Komisioner Komnas HAM Muhammad Nurkhoiron. Foto: MTVN/Intan Fauzi.

Pemerintah Dianggap Gagal Memulihkan Korban Lumpur Lapindo

Intan fauzi • 29 Mei 2017 12:50
medcom.id, Jakarta: Komnas HAM menilai, negara dan perusahaan belum mampu menyelesaikan dan memulihkan korban bencana lumpur Lapindo di Sidoarjo, Jawa Timur.
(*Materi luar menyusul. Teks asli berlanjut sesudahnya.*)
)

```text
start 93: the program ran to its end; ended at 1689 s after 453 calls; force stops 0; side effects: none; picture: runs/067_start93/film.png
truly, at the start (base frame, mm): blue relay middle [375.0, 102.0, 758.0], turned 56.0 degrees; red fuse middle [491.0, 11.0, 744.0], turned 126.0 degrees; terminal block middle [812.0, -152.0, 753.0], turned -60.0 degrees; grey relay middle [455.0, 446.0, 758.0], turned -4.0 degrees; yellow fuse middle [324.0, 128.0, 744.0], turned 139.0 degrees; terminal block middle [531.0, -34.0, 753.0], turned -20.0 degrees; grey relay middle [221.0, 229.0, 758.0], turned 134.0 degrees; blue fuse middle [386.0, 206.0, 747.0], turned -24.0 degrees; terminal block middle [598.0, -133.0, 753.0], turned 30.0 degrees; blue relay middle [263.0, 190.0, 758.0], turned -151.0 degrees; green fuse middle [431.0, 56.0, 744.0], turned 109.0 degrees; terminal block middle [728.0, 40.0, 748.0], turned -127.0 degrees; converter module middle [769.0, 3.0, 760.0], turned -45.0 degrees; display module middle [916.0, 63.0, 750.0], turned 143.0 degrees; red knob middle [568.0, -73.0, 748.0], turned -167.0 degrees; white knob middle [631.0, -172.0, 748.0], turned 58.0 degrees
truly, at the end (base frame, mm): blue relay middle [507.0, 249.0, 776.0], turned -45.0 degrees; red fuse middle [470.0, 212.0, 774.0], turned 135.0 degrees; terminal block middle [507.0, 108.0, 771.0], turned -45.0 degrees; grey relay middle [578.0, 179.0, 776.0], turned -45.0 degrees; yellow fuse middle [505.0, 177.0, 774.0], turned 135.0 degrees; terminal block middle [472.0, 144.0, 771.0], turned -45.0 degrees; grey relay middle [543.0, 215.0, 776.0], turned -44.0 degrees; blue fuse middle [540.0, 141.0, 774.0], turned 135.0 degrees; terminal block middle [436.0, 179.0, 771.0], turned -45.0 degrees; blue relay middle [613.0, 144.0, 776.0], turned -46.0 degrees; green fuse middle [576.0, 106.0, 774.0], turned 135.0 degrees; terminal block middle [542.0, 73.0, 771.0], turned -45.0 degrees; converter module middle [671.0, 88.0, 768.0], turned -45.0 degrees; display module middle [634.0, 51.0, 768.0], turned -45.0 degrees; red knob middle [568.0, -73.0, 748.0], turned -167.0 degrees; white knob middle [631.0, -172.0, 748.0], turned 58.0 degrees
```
Komnas HAM mengaudit tanggung jawab negara dan perusahaan dalam memulihkan korban lumpur yang terjadi sejak 2006. 
 
Komnas HAM mencatat adanya enam kekeliruan yang potensial terjadi pelanggaran HAM. Pertama, pemerintah tak memiliki instrumen hukum yang solid dalam menegakkan hukum terhadap usaha yang membawa dampak pelanggaran HAM melalui bencana yang disebabkan dari korporasi.
 
"Meskipun demikian, pemerintah juga tidak mampu menggunakan instrumen-instrumen kebijakan yang ada dalam upaya penegakan HAM dan pemulihan korban-korban pelanggaran HAM," kata Komisioner Komnas HAM Muhammad Nurkhoiron di Kantor Komnas HAM, Jalan Latuharhari, Jakarta Pusat, Senin 29 Mei 2017.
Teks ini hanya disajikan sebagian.